When investing in credit, the best thing in the world is to find a company that can originate safe assets at a really high rate of return.
That means the company can afford higher-yielding debt, and even if the company’s forecasts are wrong, the net interest margin (the difference between the gross returns pre defaults, and the interest/principal rate owed to the debt provider) is high enough to incur extra defaults without raising any interest income.
But often, we talk to investors who pass on these opportunities because they find that the originator who is making the loans is making “too much compared to the debt.”
Put differently, the investor would either prefer that:
The originator was making less on a gross basis, meaning there were less net interest margin and less room for error
Getting paid a higher percentage because they want to share more evenly in the profits
The first one is irrational. You’re saying you’d rather have more risk than less. The second is just hard to achieve. I guess the point is “we’d rather make more money for the same risk?” I mean… yeah. Wouldn’t we all? But prices aren’t based on how much the originator is making. They’re based on what price other investors are willing to pay for the risk being offered, where the deal will clear.

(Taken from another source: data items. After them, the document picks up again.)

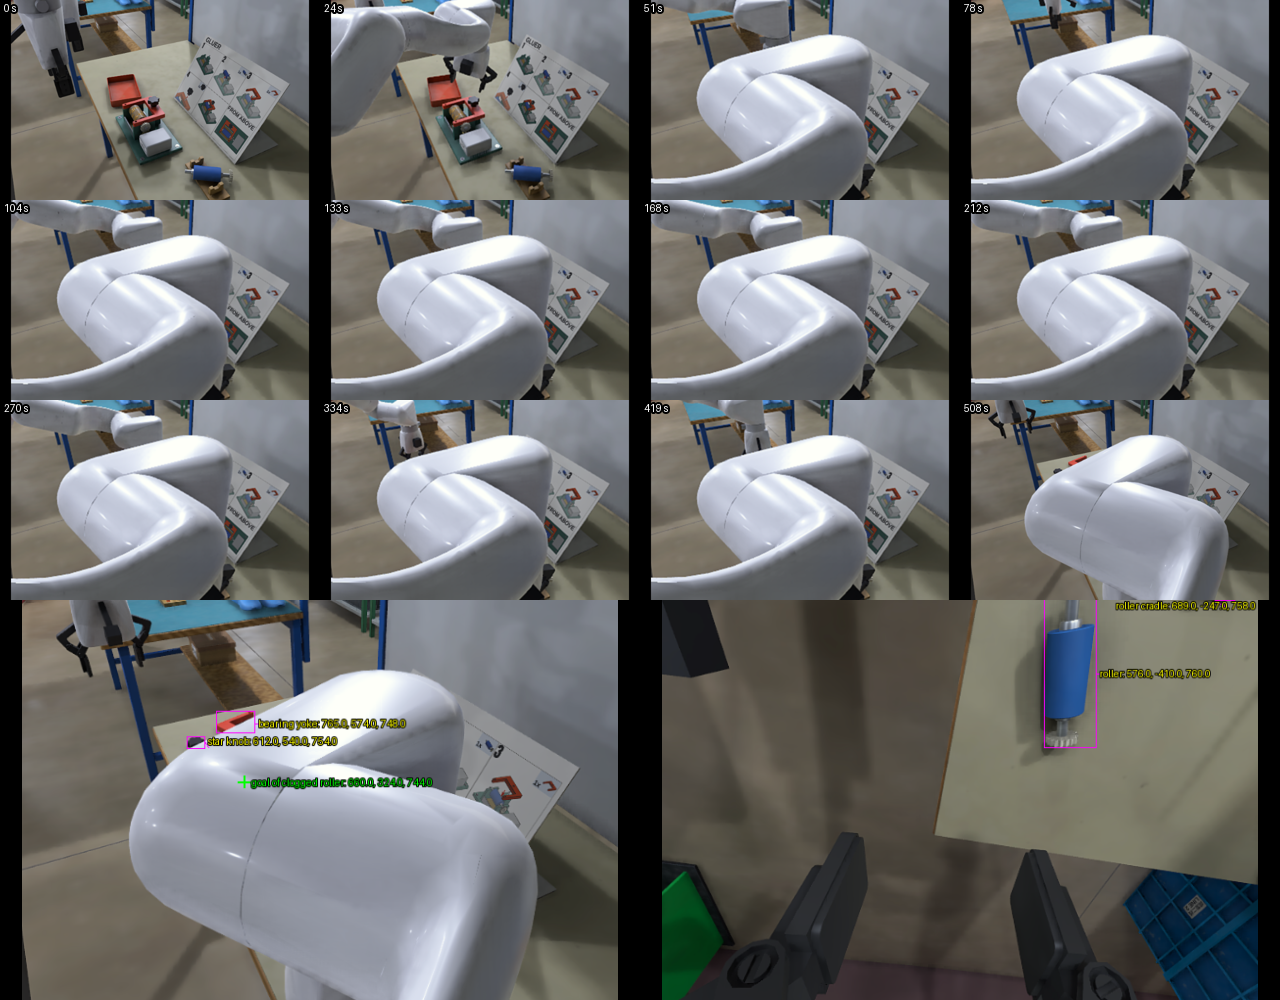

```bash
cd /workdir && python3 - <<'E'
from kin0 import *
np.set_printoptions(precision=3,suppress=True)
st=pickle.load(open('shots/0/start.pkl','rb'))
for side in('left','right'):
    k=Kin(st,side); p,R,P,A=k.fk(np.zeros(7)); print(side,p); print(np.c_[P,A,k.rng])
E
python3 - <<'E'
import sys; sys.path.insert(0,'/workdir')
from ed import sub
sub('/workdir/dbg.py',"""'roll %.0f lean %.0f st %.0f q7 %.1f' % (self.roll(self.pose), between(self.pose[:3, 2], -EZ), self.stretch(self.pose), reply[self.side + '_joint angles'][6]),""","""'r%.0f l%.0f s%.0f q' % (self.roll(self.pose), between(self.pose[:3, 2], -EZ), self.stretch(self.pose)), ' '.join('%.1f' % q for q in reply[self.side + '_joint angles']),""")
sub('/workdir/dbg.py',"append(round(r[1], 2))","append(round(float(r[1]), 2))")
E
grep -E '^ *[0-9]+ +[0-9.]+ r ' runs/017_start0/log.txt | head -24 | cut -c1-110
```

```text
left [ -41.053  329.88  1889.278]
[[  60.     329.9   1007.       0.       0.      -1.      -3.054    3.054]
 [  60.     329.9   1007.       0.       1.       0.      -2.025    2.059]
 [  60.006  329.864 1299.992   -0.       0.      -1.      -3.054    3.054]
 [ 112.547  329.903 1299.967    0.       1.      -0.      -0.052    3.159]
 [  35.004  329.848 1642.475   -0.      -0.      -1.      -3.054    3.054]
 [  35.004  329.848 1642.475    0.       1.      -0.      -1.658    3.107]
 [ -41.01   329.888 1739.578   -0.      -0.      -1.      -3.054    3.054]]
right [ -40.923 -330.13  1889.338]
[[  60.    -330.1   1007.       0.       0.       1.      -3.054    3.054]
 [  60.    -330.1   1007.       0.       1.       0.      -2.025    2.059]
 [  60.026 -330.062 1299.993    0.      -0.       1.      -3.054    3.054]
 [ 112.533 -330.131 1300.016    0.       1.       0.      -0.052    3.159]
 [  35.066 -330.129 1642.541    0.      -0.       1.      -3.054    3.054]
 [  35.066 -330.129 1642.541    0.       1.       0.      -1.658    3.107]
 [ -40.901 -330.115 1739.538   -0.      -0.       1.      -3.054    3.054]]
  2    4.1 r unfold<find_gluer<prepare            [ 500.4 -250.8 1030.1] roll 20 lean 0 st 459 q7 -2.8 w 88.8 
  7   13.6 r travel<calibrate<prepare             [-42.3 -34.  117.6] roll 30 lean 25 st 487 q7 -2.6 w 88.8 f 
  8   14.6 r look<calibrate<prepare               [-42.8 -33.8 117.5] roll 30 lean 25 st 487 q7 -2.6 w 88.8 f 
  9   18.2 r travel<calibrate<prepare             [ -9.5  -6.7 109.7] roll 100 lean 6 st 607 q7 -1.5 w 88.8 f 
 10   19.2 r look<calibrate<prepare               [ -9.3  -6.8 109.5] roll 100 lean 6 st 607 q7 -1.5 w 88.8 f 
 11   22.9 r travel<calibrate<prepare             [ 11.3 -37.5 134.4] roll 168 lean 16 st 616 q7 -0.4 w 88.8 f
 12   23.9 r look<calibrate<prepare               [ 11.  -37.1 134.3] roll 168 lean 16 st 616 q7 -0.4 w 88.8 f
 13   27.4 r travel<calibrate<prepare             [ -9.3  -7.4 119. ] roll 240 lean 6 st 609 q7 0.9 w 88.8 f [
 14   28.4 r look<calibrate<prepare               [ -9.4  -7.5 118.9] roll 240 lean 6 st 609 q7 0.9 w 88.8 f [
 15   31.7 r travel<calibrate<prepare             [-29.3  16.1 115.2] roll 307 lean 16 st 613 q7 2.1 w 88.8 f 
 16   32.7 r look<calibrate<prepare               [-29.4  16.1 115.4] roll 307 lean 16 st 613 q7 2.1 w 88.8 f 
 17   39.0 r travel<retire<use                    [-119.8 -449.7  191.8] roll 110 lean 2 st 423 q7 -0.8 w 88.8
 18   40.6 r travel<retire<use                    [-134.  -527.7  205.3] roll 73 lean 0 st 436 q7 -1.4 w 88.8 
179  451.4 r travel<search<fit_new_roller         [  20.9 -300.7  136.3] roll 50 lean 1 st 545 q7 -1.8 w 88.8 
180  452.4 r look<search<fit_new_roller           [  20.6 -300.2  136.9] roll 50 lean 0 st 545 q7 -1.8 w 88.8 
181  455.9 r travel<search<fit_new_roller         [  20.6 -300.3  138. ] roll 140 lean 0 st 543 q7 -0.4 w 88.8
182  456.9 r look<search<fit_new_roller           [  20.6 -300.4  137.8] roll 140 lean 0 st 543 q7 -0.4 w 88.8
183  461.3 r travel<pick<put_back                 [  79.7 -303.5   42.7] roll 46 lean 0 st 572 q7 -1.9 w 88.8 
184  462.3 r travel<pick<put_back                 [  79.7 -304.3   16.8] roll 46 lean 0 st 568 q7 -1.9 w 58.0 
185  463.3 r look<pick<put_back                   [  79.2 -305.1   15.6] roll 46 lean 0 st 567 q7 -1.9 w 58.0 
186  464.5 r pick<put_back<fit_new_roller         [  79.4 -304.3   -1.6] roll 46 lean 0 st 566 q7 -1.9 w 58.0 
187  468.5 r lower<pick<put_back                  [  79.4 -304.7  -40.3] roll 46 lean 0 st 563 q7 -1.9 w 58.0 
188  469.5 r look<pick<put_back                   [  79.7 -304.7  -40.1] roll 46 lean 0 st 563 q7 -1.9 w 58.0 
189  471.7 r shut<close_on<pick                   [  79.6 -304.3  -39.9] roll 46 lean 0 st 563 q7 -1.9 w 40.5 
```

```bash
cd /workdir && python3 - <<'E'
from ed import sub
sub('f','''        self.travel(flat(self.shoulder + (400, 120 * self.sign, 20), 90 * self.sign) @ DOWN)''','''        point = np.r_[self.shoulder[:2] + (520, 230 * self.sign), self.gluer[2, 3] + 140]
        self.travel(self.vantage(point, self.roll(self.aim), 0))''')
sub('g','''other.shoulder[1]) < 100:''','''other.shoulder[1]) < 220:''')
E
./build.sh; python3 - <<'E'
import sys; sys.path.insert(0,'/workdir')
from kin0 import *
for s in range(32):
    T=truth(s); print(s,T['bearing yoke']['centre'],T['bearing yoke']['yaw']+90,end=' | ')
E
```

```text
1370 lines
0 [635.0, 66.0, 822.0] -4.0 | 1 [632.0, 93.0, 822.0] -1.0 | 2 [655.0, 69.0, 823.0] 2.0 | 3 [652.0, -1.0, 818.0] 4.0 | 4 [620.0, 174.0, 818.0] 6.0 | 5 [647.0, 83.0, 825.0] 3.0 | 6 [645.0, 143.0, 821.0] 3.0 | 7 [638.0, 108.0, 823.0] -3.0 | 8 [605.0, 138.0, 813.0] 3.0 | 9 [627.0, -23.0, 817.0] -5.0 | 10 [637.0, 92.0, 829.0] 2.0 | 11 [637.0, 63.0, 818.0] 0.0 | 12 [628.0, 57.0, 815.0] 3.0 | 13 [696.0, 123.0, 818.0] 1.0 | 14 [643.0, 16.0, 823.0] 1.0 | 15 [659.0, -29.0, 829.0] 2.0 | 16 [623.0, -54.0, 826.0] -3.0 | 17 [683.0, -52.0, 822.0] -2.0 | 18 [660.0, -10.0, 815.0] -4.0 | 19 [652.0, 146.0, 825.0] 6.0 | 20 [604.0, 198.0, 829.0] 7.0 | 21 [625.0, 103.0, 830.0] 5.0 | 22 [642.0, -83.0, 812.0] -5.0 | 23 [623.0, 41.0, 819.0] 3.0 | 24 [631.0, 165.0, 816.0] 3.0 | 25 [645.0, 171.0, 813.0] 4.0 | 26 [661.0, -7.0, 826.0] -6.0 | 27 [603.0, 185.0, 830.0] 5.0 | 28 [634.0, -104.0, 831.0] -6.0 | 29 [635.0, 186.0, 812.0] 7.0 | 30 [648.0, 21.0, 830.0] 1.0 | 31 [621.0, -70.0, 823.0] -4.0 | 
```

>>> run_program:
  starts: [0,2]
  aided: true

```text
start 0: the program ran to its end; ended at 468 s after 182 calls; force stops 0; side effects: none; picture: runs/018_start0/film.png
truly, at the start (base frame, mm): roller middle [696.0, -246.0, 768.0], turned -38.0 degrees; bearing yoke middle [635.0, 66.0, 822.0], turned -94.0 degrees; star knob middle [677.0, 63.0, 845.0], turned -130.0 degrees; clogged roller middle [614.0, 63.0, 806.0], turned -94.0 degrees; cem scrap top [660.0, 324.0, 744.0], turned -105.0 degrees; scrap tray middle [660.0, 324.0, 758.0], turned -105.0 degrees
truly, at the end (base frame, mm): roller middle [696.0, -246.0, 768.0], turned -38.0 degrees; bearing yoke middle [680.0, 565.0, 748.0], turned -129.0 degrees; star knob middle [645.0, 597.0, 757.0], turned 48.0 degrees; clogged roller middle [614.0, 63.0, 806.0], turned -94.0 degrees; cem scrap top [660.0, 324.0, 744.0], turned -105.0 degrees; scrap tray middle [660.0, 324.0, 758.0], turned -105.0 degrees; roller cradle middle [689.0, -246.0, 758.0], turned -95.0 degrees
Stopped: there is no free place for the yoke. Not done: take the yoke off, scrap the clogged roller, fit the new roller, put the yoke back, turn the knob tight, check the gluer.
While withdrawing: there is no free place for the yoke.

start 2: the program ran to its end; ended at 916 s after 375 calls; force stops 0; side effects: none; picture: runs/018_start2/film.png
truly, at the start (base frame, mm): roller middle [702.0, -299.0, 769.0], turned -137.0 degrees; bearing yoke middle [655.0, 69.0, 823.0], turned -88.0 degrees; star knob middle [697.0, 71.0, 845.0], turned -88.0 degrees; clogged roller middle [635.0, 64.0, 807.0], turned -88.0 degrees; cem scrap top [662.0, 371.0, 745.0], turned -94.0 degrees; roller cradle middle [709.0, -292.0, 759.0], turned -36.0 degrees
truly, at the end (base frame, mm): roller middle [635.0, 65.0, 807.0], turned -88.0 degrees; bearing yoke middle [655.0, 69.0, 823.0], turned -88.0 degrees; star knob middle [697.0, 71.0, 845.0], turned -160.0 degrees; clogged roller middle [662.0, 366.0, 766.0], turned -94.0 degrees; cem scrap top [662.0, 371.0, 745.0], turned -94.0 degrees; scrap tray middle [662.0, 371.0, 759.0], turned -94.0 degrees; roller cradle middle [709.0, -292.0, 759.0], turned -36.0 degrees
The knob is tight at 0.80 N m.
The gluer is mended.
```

Price is about “supply and demand” not based on “what’s fair.” The originator did something special. They found an asset no one else did. They are financing it. And they should get paid for doing all the magic and the work. But if an investor is only willing to invest in assets where they are making most of the money, then they will only invest in assets with low interest margins and more risk.
It’s just totally illogical. “It’s not fair” is not a good reason to pass.
The only reason to pass on a deal is if the returns, relative to the risk, are not high enough compared to an investor's cost of capital. But passing because the other side is "doing too well" is logic that would force investors to move almost every single "best deal.".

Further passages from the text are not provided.